Она протягивает ладонь. Медленно, он опускает нить ей на руку. Нить звенит, и она тяжёлая, холодный металл на тёплой коже - и это определенно золото.

- Ну? – спрашивает он.

- Ну… это золото, - говорит она.

- Точно, золото.

- Это… магия, - говорит она.

- Да.

- Это… не то, чего я ожидала.

Он моргает. Он вскидывает голову и смотрит вверх (и так странно смотреть на него сверху вниз, видеть его макушку вместо нижней части подбородка, видеть свет в его глазах вместо тени, видеть блеск зубов, когда он улыбается).

- Чего же ты ожидала?

- Большего?

Золотая вспышка среди сверкающих зубов.

- Уже ждёшь чего-то еще?

- Нет – я просто… - она вздыхает, накрывая ладонью нить. – Думаю, я просто ожидала, что это будет ярче? Знаешь, будет выглядеть более… волшебно?

- Если ты думала о кровавых жертвах, - говорит он, отрезая ещё кусочек золотой нити, свившейся кольцами у его ног, - то я отказался от этого много лет назад.

Она слабо улыбается ему.

- До или после того, как перестал воровать младенцев?

- До, - отвечает он. Он отрезает ещё кусочек и кладет две нити себе на колено. – Я менялся медленно, но верно.

Она медленно кивает, изображая шутливое понимание в ответ на (наверное) шутливое признание. (Хотя теперь после Румпельштильцхена и соломы, ставшей золотом, она уже не уверена до конца, что знает разницу между правдой и шуткой.)

- Кстати, - говорит он, - это мне ещё понадобится.

Не успев сформулировать ответ, она чувствует потягивание на ладони – и золотая нить змеится сквозь ее пальцы в открытую ладонь Румпа. (И она не может утверждать, что это не пугает её, но это не погружает её в истерику, и не будет преследовать в ночных кошмарах, поэтому она просто улыбается и прячет руки под мышками.)

Он начинает сплетать нити, длинные пальцы сворачивают золото в замысловатый узор.

- Знаешь, - говорит он, его голос низок, а глаза сосредоточены на работе, - я всегда восхищался плетением.

- Правда? - (Она не могла сказать того же о себе до этого момента. А сейчас она не может отвести взгляда от его пальцев.)

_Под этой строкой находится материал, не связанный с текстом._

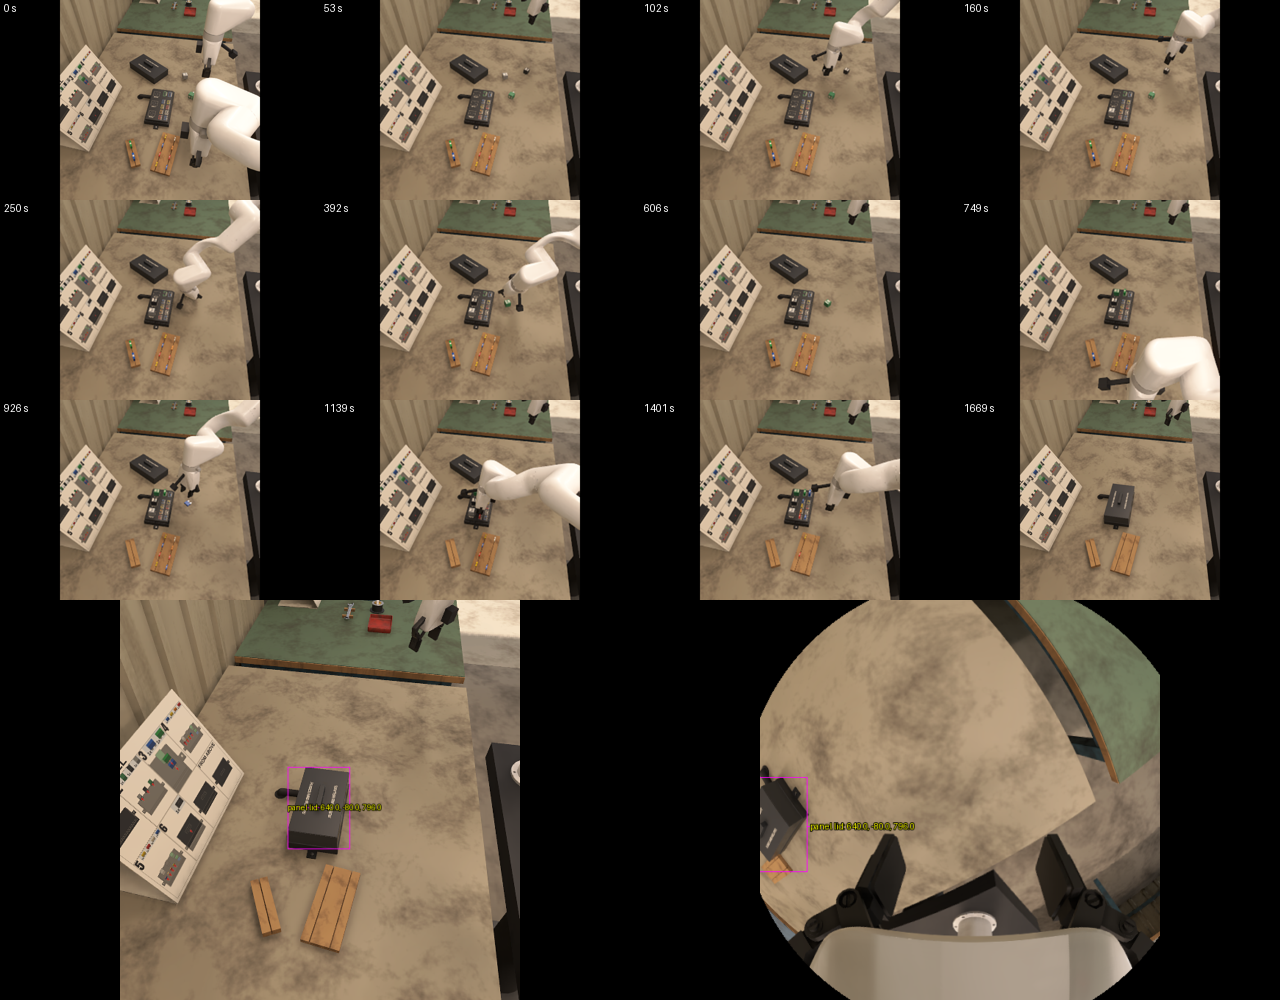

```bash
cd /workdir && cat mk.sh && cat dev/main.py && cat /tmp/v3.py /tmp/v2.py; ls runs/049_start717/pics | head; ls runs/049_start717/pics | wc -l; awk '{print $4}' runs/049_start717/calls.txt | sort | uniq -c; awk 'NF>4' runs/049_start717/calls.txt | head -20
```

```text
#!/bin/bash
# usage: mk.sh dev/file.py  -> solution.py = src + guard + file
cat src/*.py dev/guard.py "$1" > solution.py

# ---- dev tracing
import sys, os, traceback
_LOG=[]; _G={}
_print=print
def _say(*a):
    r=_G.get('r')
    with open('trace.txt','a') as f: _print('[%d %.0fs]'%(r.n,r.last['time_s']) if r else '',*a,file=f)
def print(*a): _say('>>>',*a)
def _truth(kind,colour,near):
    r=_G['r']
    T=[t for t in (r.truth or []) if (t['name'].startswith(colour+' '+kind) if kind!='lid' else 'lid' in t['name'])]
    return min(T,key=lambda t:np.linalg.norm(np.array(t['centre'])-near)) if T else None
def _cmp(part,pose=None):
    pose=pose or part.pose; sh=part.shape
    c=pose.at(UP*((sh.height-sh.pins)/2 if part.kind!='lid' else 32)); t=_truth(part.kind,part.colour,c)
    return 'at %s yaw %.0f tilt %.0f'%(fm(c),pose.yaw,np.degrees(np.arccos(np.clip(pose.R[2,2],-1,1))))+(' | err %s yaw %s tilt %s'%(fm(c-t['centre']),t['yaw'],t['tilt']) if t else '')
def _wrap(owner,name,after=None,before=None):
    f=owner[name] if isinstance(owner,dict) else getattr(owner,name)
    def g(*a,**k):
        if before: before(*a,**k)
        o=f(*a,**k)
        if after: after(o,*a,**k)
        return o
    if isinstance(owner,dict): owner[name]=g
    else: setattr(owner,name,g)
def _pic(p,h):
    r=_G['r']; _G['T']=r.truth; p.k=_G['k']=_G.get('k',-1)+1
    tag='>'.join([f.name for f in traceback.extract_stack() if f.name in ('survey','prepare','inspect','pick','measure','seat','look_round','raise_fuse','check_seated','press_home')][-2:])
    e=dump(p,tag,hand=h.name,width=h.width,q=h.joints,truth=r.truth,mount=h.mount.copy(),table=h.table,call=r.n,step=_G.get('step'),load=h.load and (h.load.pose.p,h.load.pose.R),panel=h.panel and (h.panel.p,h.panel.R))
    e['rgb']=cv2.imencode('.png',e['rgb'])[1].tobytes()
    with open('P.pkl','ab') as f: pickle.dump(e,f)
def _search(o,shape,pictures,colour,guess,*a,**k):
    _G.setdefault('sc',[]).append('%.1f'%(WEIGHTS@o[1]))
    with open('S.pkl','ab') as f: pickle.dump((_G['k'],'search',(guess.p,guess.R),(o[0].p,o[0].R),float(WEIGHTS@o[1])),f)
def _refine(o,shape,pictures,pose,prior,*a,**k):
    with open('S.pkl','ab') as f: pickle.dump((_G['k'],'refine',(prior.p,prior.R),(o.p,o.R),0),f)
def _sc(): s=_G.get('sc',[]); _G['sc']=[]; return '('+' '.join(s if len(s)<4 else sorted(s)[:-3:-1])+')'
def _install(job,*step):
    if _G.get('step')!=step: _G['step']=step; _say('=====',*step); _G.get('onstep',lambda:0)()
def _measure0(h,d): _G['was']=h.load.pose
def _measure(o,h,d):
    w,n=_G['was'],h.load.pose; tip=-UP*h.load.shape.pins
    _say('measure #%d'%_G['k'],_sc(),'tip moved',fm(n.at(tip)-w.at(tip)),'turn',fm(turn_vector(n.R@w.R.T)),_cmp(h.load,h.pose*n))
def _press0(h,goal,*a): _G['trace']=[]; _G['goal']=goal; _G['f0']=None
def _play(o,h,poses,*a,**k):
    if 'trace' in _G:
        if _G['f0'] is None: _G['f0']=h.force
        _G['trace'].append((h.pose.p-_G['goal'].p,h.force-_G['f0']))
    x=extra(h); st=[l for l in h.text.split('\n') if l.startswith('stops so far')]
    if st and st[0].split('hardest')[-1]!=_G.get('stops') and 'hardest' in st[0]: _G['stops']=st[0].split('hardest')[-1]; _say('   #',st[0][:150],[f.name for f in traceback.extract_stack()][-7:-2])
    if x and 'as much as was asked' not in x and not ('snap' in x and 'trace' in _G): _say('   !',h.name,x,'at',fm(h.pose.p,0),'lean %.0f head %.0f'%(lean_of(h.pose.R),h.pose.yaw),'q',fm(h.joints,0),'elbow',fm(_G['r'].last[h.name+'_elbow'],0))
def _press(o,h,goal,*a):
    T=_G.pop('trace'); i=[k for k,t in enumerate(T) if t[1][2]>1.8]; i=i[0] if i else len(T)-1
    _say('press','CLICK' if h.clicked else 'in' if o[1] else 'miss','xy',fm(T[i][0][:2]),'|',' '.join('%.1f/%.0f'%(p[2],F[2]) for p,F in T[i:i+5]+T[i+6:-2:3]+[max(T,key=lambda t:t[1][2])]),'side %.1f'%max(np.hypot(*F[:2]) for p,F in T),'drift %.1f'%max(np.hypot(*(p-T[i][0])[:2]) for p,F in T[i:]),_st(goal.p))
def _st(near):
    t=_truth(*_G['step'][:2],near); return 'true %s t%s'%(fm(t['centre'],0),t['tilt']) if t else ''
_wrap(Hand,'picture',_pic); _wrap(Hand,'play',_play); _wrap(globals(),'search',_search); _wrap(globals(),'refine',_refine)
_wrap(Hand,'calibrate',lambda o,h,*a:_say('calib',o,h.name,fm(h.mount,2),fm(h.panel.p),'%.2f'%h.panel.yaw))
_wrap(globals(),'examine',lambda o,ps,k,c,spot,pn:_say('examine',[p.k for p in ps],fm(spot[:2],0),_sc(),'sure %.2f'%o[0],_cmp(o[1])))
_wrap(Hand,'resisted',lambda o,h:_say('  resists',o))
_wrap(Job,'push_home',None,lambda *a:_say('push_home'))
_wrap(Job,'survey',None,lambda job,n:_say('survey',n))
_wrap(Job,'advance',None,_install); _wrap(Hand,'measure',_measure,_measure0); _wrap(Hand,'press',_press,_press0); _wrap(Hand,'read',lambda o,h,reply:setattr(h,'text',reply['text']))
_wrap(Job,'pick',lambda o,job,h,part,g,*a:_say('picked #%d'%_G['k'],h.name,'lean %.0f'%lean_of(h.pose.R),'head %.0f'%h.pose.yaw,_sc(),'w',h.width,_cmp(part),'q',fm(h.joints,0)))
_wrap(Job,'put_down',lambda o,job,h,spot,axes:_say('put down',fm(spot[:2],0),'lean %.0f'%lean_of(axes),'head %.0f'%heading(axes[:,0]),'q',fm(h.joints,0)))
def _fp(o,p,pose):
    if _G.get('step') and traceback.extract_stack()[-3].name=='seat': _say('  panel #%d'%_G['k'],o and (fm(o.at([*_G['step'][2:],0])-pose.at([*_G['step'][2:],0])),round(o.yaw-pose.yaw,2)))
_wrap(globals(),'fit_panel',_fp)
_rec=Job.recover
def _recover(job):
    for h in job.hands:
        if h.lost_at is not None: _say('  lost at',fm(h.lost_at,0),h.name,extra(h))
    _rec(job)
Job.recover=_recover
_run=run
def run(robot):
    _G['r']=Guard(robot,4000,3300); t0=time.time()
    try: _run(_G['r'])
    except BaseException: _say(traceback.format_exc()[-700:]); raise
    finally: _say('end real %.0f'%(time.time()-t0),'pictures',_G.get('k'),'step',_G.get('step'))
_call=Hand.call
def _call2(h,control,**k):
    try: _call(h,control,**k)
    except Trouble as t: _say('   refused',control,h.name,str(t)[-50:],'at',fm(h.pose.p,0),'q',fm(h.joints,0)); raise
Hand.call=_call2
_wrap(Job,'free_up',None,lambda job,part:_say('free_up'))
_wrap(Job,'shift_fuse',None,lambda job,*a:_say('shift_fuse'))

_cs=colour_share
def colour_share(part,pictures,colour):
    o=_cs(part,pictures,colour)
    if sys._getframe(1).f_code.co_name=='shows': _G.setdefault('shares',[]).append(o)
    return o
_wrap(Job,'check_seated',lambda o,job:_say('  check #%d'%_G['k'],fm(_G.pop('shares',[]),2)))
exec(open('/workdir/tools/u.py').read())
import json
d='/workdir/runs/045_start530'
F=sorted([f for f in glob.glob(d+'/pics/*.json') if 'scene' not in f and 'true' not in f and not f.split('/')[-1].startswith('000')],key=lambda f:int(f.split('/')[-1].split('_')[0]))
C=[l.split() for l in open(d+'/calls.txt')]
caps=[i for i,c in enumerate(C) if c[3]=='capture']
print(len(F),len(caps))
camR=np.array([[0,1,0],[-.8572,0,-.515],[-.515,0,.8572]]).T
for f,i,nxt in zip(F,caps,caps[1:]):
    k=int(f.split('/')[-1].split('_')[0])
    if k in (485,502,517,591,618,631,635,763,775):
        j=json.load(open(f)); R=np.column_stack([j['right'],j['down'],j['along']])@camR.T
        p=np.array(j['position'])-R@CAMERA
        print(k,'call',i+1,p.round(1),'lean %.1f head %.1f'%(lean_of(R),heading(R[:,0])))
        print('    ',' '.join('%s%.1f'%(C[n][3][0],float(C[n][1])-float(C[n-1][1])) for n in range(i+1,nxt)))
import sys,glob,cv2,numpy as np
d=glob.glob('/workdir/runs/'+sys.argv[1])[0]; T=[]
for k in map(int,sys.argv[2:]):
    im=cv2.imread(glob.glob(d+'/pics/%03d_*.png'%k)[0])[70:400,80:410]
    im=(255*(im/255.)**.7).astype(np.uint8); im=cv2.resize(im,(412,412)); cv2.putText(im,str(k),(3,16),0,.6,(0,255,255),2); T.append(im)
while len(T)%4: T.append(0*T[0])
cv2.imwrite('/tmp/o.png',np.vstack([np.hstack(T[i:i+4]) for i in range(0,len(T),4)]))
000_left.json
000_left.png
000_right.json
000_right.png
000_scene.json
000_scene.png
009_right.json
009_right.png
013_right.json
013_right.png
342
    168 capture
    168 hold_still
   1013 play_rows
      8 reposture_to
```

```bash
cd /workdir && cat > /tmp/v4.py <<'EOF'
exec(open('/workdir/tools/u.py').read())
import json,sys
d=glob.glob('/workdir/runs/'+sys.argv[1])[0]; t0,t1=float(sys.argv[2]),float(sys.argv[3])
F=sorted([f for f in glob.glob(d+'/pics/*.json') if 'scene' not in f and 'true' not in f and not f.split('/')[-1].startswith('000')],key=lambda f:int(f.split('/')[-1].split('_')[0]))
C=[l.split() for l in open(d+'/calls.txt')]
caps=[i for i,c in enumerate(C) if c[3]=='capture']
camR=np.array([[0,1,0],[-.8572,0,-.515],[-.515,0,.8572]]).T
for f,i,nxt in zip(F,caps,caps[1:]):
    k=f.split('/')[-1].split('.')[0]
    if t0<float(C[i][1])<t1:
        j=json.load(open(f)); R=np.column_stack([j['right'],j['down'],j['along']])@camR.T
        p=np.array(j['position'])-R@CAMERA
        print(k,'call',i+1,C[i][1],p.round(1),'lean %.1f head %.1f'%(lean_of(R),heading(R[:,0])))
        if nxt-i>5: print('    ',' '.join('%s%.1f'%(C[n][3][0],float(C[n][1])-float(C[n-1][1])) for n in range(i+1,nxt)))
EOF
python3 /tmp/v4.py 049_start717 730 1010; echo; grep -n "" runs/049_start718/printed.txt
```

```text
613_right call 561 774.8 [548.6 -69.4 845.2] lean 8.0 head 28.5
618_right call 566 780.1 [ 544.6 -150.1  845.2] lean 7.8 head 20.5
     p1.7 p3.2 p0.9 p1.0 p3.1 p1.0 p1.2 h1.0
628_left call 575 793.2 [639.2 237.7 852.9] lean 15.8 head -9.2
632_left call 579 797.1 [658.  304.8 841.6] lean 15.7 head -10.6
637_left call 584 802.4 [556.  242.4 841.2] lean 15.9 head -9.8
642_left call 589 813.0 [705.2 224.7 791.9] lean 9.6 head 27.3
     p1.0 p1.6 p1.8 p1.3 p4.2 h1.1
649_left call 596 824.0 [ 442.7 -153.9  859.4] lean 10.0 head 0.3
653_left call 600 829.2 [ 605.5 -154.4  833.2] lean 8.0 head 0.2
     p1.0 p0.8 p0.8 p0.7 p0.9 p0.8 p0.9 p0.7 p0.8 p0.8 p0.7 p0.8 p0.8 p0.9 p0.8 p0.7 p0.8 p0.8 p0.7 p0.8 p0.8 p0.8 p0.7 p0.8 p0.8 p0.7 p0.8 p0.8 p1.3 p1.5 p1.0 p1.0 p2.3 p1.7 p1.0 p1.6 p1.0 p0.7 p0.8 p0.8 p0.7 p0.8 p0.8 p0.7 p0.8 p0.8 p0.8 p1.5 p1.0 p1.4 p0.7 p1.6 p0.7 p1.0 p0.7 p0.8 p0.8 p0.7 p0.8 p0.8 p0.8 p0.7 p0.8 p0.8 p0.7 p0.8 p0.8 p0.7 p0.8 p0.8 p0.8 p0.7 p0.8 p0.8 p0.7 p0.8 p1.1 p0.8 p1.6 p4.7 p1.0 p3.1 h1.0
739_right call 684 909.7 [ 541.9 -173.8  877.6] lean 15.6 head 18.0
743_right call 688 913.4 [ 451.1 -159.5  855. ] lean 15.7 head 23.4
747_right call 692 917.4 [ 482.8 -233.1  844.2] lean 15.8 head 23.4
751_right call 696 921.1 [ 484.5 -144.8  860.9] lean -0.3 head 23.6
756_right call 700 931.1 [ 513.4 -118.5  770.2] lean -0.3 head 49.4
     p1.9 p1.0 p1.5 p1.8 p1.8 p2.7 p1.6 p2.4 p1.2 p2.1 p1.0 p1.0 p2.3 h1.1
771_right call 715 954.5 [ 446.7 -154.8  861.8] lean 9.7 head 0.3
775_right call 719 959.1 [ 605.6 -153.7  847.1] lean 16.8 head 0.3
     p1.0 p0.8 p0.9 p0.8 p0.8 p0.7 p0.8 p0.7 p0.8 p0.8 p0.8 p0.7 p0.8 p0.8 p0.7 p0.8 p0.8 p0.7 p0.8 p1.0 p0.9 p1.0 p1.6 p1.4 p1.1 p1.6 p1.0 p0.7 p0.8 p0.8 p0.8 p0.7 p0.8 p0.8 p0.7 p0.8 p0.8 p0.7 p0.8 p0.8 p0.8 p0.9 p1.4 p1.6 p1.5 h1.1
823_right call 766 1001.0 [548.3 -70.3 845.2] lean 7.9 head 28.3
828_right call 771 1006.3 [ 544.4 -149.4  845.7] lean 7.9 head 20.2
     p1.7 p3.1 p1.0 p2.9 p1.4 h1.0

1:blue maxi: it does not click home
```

- Это просто изумительное изобретение, правда. Оно связывает отдельные предметы. Оно делает слабые вещи сильными. Оно превращает скромные вещи в нечто прекрасное.

- Это какая-то метафора? – спрашивает она.

Он качает головой.

- Простое наблюдение, – он связывает тесьму и машет рукой, добавляя застёжки по краям золотой цепочки (взмах руки с едва заметным клубом синего дыма, пахнущего апельсинами и землей после шторма). – И ожерелье. – Он встает и протягивает к ней обе руки. – Можно?

По шее бегут мурашки от этой мысли (и щёки горят), но она поворачивается к нему спиной и старается не ёрзать, когда он нежно убирает волосы ей за плечо. Металл опускается на ключицы (похоже на кандалы и всё же непохоже, ведь кандалы холодные, а ожерелье тёплое, как и его руки) и он скрепляет застежку. Они стоят так долгое время, его рука на её плече, её спина у его груди. Затем он почти благоговейно возвращает её волосы на место и поворачивает её к себе лицом.